At the same time, a wealth of much smaller biosimilar companies have sprung up around the globe, particularly in emerging markets where the regulatory environment is far more lax than in the West.
That being said, I think investors' best opportunities reside with the bigger names. Larger players such as Amgen, Pfizer, and Novartis are undoubtedly going to help shape the regulatory environment. And they have the resources necessary to deal with the lengthy delays in regulatory filings that are certain to arise from the current FDA guidelines.
If you twisted my arm regarding the best opportunity in biosimilars, though, I would have to go with Pfizer. The Hospira acquisition gives it one of the most knowledgeable and experienced teams in the space, along with a pipeline of 11 medicines across multiple therapeutic areas.

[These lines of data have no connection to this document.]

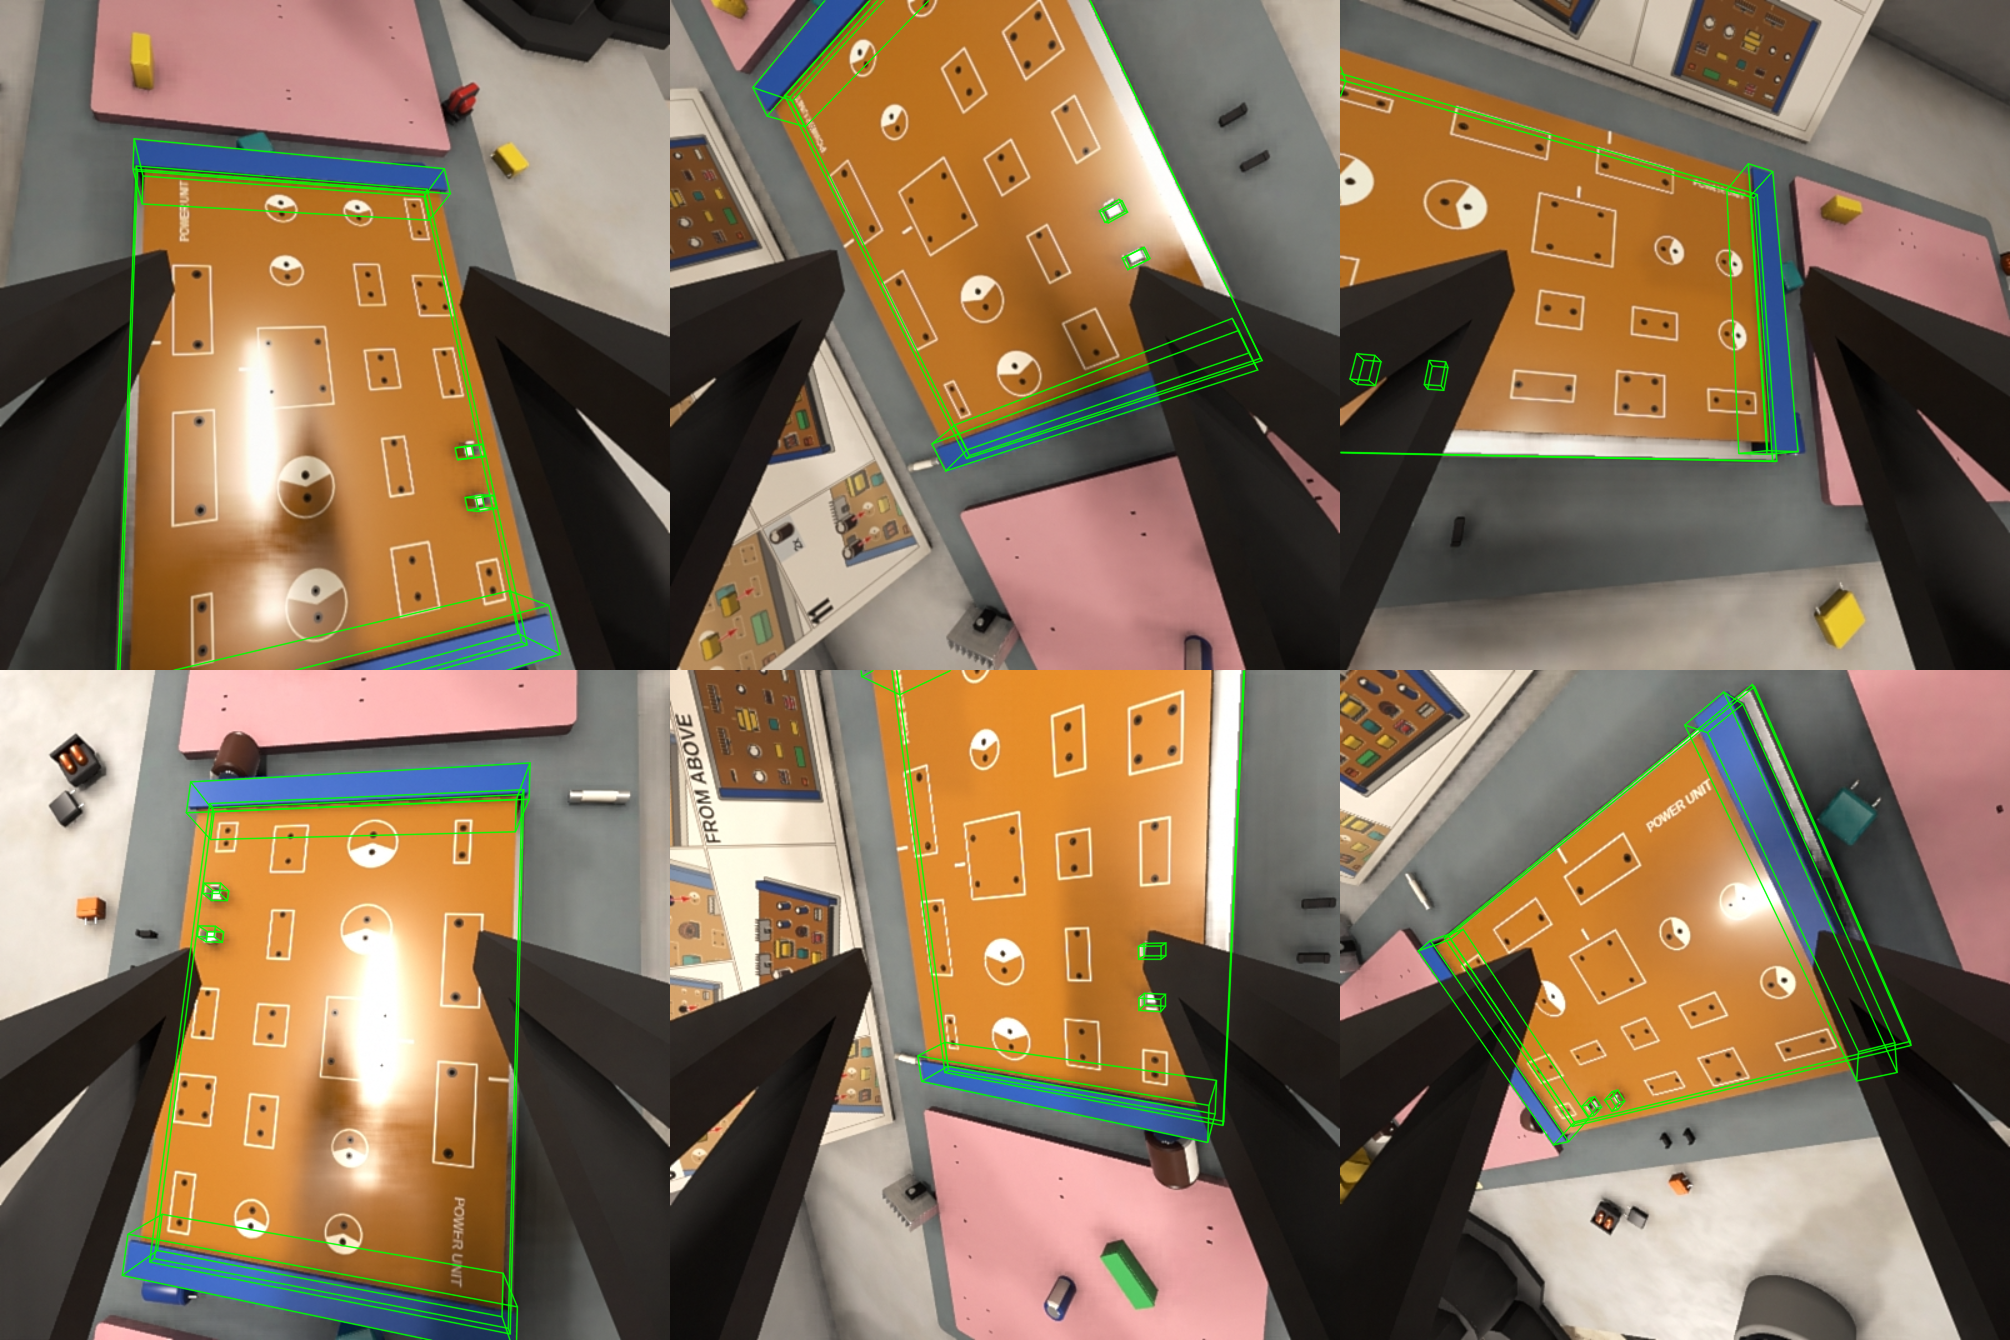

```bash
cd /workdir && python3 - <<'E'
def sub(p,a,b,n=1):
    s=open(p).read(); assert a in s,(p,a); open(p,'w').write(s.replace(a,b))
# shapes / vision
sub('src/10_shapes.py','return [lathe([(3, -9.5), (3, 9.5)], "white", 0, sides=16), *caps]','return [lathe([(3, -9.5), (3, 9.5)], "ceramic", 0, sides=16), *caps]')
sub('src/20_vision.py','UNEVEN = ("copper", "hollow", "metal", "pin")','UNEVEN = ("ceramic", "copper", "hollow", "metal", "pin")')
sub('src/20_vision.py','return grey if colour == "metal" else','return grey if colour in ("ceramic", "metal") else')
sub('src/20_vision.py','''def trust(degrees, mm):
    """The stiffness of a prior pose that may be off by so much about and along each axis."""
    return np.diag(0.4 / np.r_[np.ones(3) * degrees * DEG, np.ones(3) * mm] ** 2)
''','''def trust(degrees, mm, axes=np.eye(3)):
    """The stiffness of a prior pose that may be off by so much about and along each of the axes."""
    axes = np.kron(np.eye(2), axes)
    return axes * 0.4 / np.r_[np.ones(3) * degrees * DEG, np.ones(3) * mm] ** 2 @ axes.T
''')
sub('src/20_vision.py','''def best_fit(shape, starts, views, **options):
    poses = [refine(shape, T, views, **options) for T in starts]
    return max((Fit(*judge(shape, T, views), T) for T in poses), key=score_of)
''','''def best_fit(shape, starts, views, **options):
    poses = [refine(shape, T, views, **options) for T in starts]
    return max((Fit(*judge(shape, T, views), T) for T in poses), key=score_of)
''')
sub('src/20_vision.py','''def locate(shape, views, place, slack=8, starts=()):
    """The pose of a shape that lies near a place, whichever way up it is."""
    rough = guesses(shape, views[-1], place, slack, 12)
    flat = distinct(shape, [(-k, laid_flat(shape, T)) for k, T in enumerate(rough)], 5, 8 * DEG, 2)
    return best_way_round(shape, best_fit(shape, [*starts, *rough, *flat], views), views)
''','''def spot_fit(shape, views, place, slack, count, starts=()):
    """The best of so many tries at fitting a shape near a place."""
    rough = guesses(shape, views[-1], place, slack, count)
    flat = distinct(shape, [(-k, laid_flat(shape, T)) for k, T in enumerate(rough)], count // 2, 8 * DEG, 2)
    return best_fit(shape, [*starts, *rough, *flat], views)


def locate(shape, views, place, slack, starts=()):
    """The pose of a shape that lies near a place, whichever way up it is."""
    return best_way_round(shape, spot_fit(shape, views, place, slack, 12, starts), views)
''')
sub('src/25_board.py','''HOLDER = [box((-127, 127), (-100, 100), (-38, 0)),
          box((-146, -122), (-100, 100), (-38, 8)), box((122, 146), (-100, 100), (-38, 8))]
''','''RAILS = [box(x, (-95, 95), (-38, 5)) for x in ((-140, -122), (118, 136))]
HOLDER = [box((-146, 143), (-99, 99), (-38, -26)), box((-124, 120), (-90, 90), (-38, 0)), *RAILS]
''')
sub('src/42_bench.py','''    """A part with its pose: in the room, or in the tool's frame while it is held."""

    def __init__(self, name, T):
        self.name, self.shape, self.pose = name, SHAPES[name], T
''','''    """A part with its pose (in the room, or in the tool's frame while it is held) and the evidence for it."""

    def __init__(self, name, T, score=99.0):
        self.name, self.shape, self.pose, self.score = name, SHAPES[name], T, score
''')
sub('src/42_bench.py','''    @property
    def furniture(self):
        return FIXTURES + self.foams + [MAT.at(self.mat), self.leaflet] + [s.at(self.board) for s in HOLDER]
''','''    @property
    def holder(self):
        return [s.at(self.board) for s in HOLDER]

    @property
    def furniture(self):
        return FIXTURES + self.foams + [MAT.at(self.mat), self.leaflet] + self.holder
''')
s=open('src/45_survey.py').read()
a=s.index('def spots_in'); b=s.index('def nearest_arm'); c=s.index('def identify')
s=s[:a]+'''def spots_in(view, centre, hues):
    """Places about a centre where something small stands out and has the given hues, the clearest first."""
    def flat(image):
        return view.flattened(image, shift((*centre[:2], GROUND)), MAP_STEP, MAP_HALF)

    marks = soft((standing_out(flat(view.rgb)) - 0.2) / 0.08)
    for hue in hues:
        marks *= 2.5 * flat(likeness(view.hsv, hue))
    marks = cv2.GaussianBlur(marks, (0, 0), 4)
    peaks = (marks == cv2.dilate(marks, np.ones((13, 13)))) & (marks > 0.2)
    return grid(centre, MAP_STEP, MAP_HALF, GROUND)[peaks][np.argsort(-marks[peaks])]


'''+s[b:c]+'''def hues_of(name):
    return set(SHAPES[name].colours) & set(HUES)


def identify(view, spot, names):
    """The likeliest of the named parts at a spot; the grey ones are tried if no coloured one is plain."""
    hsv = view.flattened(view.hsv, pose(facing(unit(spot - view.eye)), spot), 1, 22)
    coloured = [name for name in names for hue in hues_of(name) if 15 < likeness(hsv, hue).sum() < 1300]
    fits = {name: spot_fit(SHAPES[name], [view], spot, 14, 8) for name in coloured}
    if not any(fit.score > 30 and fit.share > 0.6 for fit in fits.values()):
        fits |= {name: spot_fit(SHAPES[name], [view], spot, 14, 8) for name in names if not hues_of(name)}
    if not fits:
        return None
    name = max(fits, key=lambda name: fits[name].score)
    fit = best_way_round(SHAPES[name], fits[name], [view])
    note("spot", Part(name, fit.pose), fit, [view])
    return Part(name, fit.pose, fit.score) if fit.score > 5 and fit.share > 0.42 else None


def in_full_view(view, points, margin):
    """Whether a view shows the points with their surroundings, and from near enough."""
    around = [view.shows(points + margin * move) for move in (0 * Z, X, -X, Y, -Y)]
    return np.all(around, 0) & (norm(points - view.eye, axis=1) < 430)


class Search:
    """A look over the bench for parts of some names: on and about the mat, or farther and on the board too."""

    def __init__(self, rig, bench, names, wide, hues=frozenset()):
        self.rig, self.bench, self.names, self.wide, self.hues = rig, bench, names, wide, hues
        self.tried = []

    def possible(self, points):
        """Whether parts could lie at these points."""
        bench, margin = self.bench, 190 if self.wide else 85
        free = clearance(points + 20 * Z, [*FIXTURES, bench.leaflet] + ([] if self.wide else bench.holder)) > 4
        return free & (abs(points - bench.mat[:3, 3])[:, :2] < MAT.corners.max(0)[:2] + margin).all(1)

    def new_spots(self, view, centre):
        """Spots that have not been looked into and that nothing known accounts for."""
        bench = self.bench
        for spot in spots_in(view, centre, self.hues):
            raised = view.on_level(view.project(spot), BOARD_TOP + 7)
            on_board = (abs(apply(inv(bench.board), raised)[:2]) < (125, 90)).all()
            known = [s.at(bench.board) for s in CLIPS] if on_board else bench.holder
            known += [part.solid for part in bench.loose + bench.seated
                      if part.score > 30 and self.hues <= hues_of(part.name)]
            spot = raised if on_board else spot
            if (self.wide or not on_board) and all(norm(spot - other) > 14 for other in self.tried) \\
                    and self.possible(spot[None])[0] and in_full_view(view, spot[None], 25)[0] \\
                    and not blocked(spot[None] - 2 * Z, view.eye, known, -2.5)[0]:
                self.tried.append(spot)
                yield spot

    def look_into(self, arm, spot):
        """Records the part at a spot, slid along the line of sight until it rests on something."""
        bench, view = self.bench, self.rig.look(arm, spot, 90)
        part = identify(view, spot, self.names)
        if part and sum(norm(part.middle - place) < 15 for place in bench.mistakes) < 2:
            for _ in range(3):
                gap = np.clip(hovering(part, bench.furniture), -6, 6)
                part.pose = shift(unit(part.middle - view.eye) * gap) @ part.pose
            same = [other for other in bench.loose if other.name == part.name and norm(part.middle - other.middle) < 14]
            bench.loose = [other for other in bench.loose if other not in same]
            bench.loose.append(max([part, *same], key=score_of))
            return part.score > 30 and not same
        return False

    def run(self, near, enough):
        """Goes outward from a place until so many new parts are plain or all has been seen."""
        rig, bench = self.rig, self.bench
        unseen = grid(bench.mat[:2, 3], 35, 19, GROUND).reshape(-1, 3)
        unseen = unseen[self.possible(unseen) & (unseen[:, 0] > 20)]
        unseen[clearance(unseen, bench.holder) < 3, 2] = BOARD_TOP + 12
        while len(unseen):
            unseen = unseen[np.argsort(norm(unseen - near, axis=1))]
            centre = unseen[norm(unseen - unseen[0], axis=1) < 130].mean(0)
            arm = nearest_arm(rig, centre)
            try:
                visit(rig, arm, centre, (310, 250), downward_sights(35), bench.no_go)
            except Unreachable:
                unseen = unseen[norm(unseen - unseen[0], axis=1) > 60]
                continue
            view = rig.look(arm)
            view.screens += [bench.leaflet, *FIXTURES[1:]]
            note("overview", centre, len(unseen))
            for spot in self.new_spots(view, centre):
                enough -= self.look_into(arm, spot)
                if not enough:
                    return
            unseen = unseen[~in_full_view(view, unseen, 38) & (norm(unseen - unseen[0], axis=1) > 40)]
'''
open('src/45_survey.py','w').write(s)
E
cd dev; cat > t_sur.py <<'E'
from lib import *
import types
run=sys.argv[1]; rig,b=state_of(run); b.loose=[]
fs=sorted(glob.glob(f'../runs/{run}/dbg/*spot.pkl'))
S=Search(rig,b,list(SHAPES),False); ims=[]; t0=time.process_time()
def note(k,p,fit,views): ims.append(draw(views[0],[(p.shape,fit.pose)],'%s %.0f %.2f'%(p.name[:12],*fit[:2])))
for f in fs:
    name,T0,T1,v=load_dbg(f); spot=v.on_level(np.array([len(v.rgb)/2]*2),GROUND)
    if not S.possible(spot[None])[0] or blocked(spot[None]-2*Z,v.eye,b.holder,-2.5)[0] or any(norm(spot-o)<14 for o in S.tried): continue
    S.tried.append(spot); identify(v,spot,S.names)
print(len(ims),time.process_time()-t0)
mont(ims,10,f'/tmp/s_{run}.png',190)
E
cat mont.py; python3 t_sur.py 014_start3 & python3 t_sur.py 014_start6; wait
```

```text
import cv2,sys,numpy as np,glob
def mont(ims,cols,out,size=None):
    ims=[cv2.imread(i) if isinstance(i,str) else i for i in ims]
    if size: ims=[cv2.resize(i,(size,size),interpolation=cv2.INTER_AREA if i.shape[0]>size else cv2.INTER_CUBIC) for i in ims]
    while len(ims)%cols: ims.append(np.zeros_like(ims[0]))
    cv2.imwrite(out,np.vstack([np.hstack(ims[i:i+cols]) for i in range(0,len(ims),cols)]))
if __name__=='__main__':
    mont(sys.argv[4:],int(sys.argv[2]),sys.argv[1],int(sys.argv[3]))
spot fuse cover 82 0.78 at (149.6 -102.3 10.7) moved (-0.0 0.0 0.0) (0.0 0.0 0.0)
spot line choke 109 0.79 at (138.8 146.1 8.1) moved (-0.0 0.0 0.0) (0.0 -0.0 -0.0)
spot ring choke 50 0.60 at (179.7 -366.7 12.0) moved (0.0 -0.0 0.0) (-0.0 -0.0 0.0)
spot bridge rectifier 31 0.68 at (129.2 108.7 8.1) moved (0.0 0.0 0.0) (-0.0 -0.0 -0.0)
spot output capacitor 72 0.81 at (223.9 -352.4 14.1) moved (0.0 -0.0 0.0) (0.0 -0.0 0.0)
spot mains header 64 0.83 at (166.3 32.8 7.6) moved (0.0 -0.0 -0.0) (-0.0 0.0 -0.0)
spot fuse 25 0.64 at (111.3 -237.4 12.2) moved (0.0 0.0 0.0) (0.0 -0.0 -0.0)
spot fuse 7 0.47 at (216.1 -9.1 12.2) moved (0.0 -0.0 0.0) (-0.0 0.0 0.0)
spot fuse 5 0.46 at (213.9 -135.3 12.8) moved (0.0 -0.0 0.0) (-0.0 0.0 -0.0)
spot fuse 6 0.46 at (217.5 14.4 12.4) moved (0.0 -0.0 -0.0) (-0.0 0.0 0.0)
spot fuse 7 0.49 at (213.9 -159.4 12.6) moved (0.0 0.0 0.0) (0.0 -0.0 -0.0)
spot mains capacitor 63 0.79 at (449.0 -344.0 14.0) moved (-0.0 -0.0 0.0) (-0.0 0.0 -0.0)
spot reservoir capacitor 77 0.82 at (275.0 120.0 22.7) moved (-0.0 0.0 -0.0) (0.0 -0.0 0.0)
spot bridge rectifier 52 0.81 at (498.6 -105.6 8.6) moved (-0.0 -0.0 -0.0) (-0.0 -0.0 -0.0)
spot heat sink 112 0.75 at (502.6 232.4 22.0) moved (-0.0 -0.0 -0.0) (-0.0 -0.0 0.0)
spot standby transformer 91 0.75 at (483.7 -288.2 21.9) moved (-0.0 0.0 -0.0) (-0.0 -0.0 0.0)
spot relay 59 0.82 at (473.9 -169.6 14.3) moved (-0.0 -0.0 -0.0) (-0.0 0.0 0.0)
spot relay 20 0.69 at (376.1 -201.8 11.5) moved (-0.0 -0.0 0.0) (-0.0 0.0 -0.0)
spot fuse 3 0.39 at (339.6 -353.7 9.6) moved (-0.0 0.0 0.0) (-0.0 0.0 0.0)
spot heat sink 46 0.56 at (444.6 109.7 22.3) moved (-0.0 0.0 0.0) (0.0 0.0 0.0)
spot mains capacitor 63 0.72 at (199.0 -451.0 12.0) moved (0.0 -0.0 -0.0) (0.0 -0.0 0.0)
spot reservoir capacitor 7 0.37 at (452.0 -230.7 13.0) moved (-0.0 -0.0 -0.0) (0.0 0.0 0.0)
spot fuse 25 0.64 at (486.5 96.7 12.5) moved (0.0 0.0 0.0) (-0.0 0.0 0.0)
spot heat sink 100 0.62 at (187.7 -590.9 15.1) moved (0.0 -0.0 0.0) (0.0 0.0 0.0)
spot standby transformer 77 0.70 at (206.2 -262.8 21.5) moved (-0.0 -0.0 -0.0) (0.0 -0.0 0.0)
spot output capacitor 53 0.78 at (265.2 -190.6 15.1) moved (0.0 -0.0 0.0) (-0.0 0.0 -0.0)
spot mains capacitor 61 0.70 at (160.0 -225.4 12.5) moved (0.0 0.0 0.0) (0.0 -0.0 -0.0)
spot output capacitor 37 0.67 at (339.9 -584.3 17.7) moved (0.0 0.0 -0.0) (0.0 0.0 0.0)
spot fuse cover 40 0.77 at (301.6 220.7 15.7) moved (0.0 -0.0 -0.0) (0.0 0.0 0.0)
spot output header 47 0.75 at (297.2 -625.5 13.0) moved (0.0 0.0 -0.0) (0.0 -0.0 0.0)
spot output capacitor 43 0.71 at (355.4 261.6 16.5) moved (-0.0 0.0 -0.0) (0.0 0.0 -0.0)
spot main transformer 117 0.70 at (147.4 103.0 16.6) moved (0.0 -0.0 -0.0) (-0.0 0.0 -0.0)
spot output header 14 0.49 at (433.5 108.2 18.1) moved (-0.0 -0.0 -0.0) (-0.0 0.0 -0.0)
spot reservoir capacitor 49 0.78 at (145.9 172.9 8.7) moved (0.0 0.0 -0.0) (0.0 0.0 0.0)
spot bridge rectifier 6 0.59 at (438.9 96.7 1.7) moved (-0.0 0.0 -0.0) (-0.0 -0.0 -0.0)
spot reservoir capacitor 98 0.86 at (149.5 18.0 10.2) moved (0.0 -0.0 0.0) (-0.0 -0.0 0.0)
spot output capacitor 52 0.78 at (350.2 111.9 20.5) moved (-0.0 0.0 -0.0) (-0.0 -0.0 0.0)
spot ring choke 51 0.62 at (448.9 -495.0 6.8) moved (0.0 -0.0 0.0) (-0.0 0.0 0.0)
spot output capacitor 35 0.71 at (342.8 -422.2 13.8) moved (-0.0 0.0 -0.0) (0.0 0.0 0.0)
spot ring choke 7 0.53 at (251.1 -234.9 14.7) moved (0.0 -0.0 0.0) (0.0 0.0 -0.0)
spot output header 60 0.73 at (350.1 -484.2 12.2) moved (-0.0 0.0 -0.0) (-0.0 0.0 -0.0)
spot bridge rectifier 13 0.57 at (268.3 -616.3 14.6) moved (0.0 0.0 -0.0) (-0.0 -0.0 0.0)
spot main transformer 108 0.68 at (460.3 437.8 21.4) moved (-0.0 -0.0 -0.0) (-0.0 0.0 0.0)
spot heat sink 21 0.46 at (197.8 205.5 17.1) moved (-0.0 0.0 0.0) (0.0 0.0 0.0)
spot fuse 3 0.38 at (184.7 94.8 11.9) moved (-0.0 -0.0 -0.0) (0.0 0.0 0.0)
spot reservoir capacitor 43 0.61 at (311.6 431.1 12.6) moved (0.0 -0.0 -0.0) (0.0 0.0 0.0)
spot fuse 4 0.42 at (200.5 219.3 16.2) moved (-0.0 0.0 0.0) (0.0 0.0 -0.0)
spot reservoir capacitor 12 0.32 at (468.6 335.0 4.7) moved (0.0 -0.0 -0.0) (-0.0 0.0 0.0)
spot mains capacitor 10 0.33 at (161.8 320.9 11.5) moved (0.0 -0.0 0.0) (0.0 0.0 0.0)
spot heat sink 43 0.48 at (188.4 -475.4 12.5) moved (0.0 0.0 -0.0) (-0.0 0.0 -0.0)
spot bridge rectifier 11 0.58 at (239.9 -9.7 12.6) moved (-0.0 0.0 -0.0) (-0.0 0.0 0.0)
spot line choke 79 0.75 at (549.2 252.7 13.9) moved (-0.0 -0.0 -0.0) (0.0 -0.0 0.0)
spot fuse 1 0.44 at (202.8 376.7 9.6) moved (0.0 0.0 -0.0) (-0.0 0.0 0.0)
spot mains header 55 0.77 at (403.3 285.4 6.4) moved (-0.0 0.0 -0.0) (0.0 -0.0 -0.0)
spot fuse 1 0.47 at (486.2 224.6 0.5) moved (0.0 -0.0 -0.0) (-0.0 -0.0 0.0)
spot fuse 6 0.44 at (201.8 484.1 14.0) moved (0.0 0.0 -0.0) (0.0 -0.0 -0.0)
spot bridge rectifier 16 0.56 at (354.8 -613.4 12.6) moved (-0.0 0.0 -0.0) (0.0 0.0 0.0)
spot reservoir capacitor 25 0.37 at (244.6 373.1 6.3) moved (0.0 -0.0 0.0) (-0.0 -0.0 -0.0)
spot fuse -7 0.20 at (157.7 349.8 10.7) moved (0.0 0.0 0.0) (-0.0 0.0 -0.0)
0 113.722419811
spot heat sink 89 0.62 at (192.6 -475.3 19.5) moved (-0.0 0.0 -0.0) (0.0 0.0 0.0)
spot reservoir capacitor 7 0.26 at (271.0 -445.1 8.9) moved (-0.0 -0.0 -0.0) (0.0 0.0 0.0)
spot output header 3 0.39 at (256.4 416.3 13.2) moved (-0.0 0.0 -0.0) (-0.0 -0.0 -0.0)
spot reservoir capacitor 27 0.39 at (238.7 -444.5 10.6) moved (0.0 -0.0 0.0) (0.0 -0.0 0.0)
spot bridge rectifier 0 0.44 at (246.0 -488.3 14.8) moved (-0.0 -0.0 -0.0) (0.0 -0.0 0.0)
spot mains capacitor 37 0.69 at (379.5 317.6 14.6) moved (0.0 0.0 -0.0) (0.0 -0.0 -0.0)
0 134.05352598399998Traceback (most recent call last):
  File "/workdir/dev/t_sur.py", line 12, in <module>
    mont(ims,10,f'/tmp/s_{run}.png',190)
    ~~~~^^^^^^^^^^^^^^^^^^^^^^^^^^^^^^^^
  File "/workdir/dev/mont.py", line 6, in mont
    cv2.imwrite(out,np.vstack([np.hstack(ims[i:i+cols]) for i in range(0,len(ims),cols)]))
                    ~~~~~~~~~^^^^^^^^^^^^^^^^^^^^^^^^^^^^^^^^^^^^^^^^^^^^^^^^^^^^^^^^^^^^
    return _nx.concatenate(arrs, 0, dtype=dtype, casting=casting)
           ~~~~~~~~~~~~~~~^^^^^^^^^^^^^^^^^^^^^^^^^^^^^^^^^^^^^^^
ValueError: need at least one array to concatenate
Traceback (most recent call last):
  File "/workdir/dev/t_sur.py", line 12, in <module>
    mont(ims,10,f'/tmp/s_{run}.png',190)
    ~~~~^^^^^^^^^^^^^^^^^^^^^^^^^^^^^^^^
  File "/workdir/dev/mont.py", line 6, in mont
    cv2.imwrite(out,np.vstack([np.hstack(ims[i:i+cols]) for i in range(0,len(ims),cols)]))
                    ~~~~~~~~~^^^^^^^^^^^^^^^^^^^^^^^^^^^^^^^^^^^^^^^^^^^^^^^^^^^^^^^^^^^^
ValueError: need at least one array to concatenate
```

I think biosimilars will one day be a huge growth story in pharma and biotech. But I'm not so certain that day is close at hand. Too many headwinds face sponsors in the U.S. right now, and originators have an arsenal of weapons at their disposal to lower the impact of biosimilars upon approval.
That's why I believe this area of biotech is worth keeping tabs on from an investing perspective, but it doesn't come across as nearly as promising as, say, immuno-oncology at the moment. In short, the U.S. regulatory environment needs to mature further before biosimilars can really take flight.